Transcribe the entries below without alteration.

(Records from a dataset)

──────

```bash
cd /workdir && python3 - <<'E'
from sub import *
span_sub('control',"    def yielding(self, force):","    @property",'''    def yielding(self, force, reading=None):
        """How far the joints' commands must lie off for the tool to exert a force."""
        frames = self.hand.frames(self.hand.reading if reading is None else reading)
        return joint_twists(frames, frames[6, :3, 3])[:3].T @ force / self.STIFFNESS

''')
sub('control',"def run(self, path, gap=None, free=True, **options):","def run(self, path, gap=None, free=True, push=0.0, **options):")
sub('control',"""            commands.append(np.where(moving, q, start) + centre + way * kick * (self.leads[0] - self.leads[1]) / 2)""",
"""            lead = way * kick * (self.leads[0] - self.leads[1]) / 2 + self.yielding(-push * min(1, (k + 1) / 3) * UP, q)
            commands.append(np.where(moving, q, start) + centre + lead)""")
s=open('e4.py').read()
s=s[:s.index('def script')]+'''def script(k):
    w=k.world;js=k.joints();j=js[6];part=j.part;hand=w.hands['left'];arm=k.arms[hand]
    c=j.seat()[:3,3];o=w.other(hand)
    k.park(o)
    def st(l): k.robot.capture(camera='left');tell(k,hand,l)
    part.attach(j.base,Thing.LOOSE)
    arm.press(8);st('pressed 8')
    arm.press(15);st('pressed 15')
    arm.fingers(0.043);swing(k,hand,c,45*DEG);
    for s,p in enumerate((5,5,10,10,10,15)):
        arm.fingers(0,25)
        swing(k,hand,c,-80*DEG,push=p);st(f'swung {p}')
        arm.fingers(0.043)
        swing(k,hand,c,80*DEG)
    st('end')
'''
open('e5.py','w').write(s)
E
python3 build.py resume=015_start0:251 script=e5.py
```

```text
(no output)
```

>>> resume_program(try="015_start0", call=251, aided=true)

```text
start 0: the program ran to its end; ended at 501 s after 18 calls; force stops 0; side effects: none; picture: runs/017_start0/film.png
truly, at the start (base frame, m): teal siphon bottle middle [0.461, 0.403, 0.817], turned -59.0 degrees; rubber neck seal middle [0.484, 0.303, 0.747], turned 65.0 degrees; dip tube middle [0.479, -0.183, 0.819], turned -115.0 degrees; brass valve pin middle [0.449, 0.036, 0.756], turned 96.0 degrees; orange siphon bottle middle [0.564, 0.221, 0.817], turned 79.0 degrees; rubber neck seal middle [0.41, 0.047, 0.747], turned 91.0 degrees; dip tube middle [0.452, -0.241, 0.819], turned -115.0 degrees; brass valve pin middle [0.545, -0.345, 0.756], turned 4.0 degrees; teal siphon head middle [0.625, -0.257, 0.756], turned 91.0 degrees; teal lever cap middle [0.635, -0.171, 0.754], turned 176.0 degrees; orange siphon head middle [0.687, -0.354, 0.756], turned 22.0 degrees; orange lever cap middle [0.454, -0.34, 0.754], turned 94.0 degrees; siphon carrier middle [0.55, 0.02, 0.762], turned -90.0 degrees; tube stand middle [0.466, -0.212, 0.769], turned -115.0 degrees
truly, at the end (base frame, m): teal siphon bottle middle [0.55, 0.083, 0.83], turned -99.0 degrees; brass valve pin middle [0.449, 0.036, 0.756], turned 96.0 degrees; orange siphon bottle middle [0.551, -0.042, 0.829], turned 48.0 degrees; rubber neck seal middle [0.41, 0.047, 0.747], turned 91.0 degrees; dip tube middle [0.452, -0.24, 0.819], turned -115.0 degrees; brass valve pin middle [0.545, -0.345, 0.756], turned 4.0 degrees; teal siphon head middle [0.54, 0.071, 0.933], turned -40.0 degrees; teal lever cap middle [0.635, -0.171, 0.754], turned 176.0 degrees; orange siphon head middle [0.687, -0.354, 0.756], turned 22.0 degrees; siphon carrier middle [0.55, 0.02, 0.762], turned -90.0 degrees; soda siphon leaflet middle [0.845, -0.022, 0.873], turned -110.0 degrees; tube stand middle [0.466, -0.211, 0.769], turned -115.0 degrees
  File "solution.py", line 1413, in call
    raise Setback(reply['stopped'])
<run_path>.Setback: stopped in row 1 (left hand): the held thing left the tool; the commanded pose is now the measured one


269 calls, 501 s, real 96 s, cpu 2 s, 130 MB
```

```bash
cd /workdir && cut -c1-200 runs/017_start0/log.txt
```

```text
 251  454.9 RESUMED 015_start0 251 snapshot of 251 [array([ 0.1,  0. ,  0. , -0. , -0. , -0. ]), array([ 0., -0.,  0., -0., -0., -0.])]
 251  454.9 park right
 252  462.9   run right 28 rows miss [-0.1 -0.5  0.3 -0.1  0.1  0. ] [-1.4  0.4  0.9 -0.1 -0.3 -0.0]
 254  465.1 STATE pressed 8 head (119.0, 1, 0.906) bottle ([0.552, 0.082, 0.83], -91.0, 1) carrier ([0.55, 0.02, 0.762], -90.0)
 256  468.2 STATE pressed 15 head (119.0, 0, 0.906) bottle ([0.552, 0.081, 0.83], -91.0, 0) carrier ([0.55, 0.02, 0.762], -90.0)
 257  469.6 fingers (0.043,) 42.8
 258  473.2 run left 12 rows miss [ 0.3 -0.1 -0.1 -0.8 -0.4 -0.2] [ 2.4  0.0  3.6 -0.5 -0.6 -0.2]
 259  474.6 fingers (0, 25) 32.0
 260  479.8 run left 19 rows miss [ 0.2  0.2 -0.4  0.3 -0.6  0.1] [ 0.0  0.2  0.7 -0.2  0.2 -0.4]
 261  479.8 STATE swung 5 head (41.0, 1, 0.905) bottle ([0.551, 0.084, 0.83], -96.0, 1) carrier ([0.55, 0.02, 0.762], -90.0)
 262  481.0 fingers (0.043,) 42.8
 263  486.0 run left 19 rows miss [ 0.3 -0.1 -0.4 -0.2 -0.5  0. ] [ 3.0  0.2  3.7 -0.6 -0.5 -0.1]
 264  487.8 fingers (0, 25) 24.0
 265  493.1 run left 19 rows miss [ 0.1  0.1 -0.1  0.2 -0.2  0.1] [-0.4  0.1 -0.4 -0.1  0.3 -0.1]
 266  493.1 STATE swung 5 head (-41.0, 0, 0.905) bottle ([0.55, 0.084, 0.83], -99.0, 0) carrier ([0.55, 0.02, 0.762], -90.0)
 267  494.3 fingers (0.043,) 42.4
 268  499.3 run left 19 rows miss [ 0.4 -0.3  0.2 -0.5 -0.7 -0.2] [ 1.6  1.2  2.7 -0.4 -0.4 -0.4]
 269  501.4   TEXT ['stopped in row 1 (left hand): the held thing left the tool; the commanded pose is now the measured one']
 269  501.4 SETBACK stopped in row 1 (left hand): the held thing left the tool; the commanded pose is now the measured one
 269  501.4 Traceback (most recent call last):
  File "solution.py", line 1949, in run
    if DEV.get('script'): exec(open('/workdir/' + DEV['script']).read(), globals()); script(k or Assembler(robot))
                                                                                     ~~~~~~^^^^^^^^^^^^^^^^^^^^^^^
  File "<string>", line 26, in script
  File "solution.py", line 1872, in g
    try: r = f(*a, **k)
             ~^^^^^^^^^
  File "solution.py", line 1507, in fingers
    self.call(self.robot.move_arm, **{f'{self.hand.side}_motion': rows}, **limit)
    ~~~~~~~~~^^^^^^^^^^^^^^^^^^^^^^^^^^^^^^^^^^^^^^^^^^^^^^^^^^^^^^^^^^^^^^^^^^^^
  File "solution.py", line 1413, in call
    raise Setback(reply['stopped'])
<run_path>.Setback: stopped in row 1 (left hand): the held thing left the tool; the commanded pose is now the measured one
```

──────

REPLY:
```bash
cd /workdir && python3 - <<'E'
from sub import *
span_sub('control',"    def yielding(self, force):","    @property",'''    def yielding(self, force, reading=None):
        """How far the joints' commands must lie off for the tool to exert a force."""
        frames = self.hand.frames(self.hand.reading if reading is None else reading)
        return joint_twists(frames, frames[6, :3, 3])[:3].T @ force / self.STIFFNESS

''')
sub('control',"def run(self, path, gap=None, free=True, **options):","def run(self, path, gap=None, free=True, push=0.0, **options):")
sub('control',"""            commands.append(np.where(moving, q, start) + centre + way * kick * (self.leads[0] - self.leads[1]) / 2)""",
"""            lead = way * kick * (self.leads[0] - self.leads[1]) / 2 + self.yielding(-push * min(1, (k + 1) / 3) * UP, q)
            commands.append(np.where(moving, q, start) + centre + lead)""")
s=open('e4.py').read()
s=s[:s.index('def script')]+'''def script(k):
    w=k.world;js=k.joints();j=js[6];part=j.part;hand=w.hands['left'];arm=k.arms[hand]
    c=j.seat()[:3,3];o=w.other(hand)
    k.park(o)
    def st(l): k.robot.capture(camera='left');tell(k,hand,l)
    part.attach(j.base,Thing.LOOSE)
    arm.press(8);st('pressed 8')
    arm.press(15);st('pressed 15')
    arm.fingers(0.043);swing(k,hand,c,45*DEG);
    for s,p in enumerate((5,5,10,10,10,15)):
        arm.fingers(0,25)
        swing(k,hand,c,-80*DEG,push=p);st(f'swung {p}')
        arm.fingers(0.043)
        swing(k,hand,c,80*DEG)
    st('end')
'''
open('e5.py','w').write(s)
E
python3 build.py resume=015_start0:251 script=e5.py
```

```text
(no output)
```

>>> resume_program(try="015_start0", call=251, aided=true)

```text
start 0: the program ran to its end; ended at 501 s after 18 calls; force stops 0; side effects: none; picture: runs/017_start0/film.png
truly, at the start (base frame, m): teal siphon bottle middle [0.461, 0.403, 0.817], turned -59.0 degrees; rubber neck seal middle [0.484, 0.303, 0.747], turned 65.0 degrees; dip tube middle [0.479, -0.183, 0.819], turned -115.0 degrees; brass valve pin middle [0.449, 0.036, 0.756], turned 96.0 degrees; orange siphon bottle middle [0.564, 0.221, 0.817], turned 79.0 degrees; rubber neck seal middle [0.41, 0.047, 0.747], turned 91.0 degrees; dip tube middle [0.452, -0.241, 0.819], turned -115.0 degrees; brass valve pin middle [0.545, -0.345, 0.756], turned 4.0 degrees; teal siphon head middle [0.625, -0.257, 0.756], turned 91.0 degrees; teal lever cap middle [0.635, -0.171, 0.754], turned 176.0 degrees; orange siphon head middle [0.687, -0.354, 0.756], turned 22.0 degrees; orange lever cap middle [0.454, -0.34, 0.754], turned 94.0 degrees; siphon carrier middle [0.55, 0.02, 0.762], turned -90.0 degrees; tube stand middle [0.466, -0.212, 0.769], turned -115.0 degrees
truly, at the end (base frame, m): teal siphon bottle middle [0.55, 0.083, 0.83], turned -99.0 degrees; brass valve pin middle [0.449, 0.036, 0.756], turned 96.0 degrees; orange siphon bottle middle [0.551, -0.042, 0.829], turned 48.0 degrees; rubber neck seal middle [0.41, 0.047, 0.747], turned 91.0 degrees; dip tube middle [0.452, -0.24, 0.819], turned -115.0 degrees; brass valve pin middle [0.545, -0.345, 0.756], turned 4.0 degrees; teal siphon head middle [0.54, 0.071, 0.933], turned -40.0 degrees; teal lever cap middle [0.635, -0.171, 0.754], turned 176.0 degrees; orange siphon head middle [0.687, -0.354, 0.756], turned 22.0 degrees; siphon carrier middle [0.55, 0.02, 0.762], turned -90.0 degrees; soda siphon leaflet middle [0.845, -0.022, 0.873], turned -110.0 degrees; tube stand middle [0.466, -0.211, 0.769], turned -115.0 degrees
  File "solution.py", line 1413, in call
    raise Setback(reply['stopped'])
<run_path>.Setback: stopped in row 1 (left hand): the held thing left the tool; the commanded pose is now the measured one


269 calls, 501 s, real 96 s, cpu 2 s, 130 MB
```

```bash
cd /workdir && cut -c1-200 runs/017_start0/log.txt
```

```text
 251  454.9 RESUMED 015_start0 251 snapshot of 251 [array([ 0.1,  0. ,  0. , -0. , -0. , -0. ]), array([ 0., -0.,  0., -0., -0., -0.])]
 251  454.9 park right
 252  462.9   run right 28 rows miss [-0.1 -0.5  0.3 -0.1  0.1  0. ] [-1.4  0.4  0.9 -0.1 -0.3 -0.0]
 254  465.1 STATE pressed 8 head (119.0, 1, 0.906) bottle ([0.552, 0.082, 0.83], -91.0, 1) carrier ([0.55, 0.02, 0.762], -90.0)
 256  468.2 STATE pressed 15 head (119.0, 0, 0.906) bottle ([0.552, 0.081, 0.83], -91.0, 0) carrier ([0.55, 0.02, 0.762], -90.0)
 257  469.6 fingers (0.043,) 42.8
 258  473.2 run left 12 rows miss [ 0.3 -0.1 -0.1 -0.8 -0.4 -0.2] [ 2.4  0.0  3.6 -0.5 -0.6 -0.2]
 259  474.6 fingers (0, 25) 32.0
 260  479.8 run left 19 rows miss [ 0.2  0.2 -0.4  0.3 -0.6  0.1] [ 0.0  0.2  0.7 -0.2  0.2 -0.4]
 261  479.8 STATE swung 5 head (41.0, 1, 0.905) bottle ([0.551, 0.084, 0.83], -96.0, 1) carrier ([0.55, 0.02, 0.762], -90.0)
 262  481.0 fingers (0.043,) 42.8
 263  486.0 run left 19 rows miss [ 0.3 -0.1 -0.4 -0.2 -0.5  0. ] [ 3.0  0.2  3.7 -0.6 -0.5 -0.1]
 264  487.8 fingers (0, 25) 24.0
 265  493.1 run left 19 rows miss [ 0.1  0.1 -0.1  0.2 -0.2  0.1] [-0.4  0.1 -0.4 -0.1  0.3 -0.1]
 266  493.1 STATE swung 5 head (-41.0, 0, 0.905) bottle ([0.55, 0.084, 0.83], -99.0, 0) carrier ([0.55, 0.02, 0.762], -90.0)
 267  494.3 fingers (0.043,) 42.4
 268  499.3 run left 19 rows miss [ 0.4 -0.3  0.2 -0.5 -0.7 -0.2] [ 1.6  1.2  2.7 -0.4 -0.4 -0.4]
 269  501.4   TEXT ['stopped in row 1 (left hand): the held thing left the tool; the commanded pose is now the measured one']
 269  501.4 SETBACK stopped in row 1 (left hand): the held thing left the tool; the commanded pose is now the measured one
 269  501.4 Traceback (most recent call last):
  File "solution.py", line 1949, in run
    if DEV.get('script'): exec(open('/workdir/' + DEV['script']).read(), globals()); script(k or Assembler(robot))
                                                                                     ~~~~~~^^^^^^^^^^^^^^^^^^^^^^^
  File "<string>", line 26, in script
  File "solution.py", line 1872, in g
    try: r = f(*a, **k)
             ~^^^^^^^^^
  File "solution.py", line 1507, in fingers
    self.call(self.robot.move_arm, **{f'{self.hand.side}_motion': rows}, **limit)
    ~~~~~~~~~^^^^^^^^^^^^^^^^^^^^^^^^^^^^^^^^^^^^^^^^^^^^^^^^^^^^^^^^^^^^^^^^^^^^
  File "solution.py", line 1413, in call
    raise Setback(reply['stopped'])
<run_path>.Setback: stopped in row 1 (left hand): the held thing left the tool; the commanded pose is now the measured one
```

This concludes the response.